13. Pharmacodynamics of Repaglinide

This drug exerts its effects by:

• Closing ATP-sensitive potassium channels in beta cells, triggering insulin release.
• Acting in a glucose-dependent manner to minimize hypoglycemia risk.
• Enhancing first-phase insulin response to meals, improving postprandial control.
• Exhibiting dose-dependent risks of hypoglycemia and weight gain.

14. Storage of Repaglinide

• Temperature: Store at 20–25°C (68–77°F); protect from moisture.
• Protection: Keep in original container, away from light.
• Safety: Store out of reach of children due to overdose risk.
• Disposal: Dispose of unused tablets per local regulations or consult a pharmacist.

15. Frequently Asked Questions (FAQs) About Repaglinide

Q: What does Repaglinide treat?
A: This medication treats type 2 diabetes.

Q: Can this active ingredient cause hypoglycemia?
A: Yes, hypoglycemia may occur; carry glucose.

Q: Is Repaglinide safe for children?
A: Yes, for 12+ years off-label with a doctor’s guidance.

Q: How is this drug taken?
A: Orally as tablets before meals, as directed.

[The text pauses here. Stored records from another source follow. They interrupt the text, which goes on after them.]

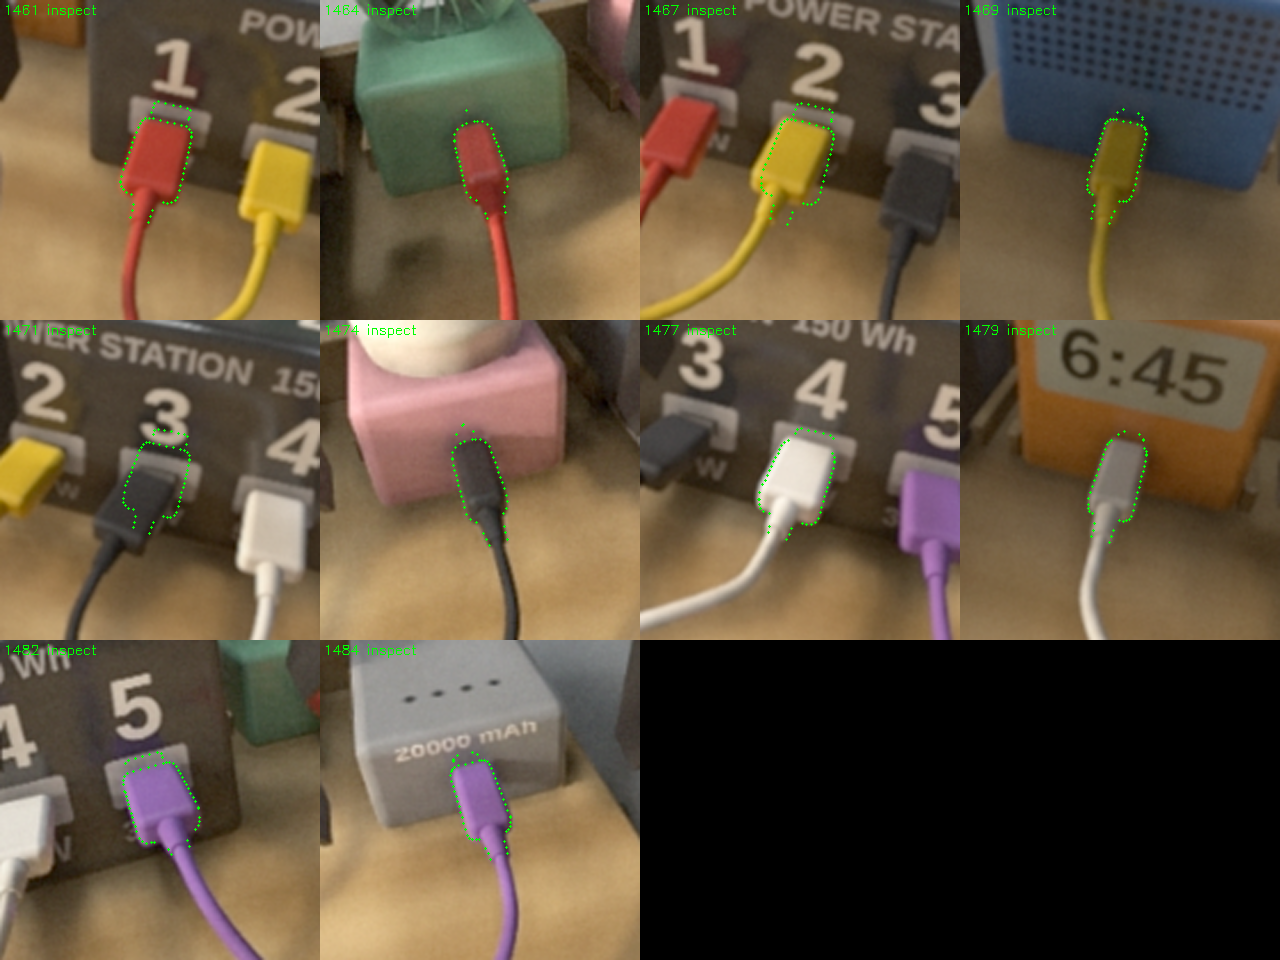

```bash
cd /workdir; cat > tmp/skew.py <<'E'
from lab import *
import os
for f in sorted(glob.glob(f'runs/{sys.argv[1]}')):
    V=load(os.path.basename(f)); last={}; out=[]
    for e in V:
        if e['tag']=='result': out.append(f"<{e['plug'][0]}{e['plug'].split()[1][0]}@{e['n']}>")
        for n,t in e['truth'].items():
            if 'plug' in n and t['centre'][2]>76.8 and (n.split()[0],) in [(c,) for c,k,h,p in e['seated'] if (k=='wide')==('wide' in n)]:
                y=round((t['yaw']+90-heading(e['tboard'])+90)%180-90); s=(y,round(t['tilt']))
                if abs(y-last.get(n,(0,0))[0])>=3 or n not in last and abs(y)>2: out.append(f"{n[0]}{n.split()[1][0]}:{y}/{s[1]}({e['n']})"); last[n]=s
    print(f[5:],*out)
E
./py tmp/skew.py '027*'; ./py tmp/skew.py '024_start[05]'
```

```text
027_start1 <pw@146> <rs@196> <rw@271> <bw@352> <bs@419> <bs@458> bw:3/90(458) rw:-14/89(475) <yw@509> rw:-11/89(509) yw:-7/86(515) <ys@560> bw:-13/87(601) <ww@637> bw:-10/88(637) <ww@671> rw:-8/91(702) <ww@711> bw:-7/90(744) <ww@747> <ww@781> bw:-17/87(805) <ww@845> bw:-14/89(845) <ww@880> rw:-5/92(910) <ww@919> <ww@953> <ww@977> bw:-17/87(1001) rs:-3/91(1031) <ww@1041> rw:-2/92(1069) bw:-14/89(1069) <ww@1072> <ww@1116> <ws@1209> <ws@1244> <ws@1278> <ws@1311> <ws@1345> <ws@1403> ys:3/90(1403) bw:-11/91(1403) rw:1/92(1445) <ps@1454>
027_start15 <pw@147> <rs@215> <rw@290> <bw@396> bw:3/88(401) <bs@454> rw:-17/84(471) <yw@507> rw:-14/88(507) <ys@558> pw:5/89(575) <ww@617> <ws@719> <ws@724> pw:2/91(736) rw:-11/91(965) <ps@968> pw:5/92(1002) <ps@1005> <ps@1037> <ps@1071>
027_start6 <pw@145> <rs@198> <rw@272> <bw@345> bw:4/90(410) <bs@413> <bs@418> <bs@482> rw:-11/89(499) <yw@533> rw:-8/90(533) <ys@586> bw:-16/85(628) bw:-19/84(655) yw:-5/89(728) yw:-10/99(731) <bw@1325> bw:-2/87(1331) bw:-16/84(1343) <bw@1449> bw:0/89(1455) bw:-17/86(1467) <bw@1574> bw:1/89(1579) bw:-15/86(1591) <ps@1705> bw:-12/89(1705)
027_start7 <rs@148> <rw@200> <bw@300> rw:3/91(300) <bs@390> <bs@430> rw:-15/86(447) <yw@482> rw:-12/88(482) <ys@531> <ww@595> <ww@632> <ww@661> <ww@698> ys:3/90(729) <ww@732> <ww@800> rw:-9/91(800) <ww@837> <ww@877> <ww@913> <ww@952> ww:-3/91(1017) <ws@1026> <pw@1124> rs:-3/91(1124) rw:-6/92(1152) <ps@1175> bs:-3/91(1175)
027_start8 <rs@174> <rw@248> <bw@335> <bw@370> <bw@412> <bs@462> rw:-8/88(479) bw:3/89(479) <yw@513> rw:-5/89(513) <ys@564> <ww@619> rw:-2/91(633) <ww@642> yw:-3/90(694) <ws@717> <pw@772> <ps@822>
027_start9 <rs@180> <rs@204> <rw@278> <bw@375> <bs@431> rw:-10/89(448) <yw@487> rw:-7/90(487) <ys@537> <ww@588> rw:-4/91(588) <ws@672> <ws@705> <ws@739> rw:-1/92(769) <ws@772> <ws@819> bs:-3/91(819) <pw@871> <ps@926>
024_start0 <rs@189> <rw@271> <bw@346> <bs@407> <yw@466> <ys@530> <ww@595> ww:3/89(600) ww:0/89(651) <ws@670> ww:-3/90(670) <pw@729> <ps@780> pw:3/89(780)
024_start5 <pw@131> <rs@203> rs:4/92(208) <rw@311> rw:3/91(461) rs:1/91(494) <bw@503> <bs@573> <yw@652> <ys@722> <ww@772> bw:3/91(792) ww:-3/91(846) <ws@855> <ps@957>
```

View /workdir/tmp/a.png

Q: How long is Repaglinide treatment?
A: Long-term for T2DM with monitoring.

Q: Can I use Repaglinide if pregnant?
A: Yes, with caution; consult a doctor.

16. Regulatory Information for Repaglinide

This medication is approved by:

• U.S. Food and Drug Administration (FDA): Approved in 1997 (Prandin) for T2DM.
• European Medicines Agency (EMA): Approved for type 2 diabetes management.
• Other Agencies: Approved globally for T2DM; consult local guidelines.

17. References

1. U.S. Food and Drug Administration (FDA). (2023). Prandin (Repaglinide) Prescribing Information.
   • Official FDA documentation detailing the drug’s approved uses, dosage, and safety.
2. European Medicines Agency (EMA). (2023). Repaglinide Summary of Product Characteristics.
   • EMA’s comprehensive information on the medication’s indications and precautions in Europe.
3. National Institutes of Health (NIH). (2023). Repaglinide: MedlinePlus Drug Information.
   • NIH resource providing detailed information on the drug’s uses, side effects, and precautions.
4. World Health Organization (WHO). (2023). WHO Guidelines on Diabetes Management: Repaglinide.
   • WHO’s recommendations for Repaglinide in diabetes care.
5. Diabetes Care. (2022). Repaglinide in Postprandial Control.
   • Peer-reviewed article on Repaglinide efficacy (note: access may require a subscription).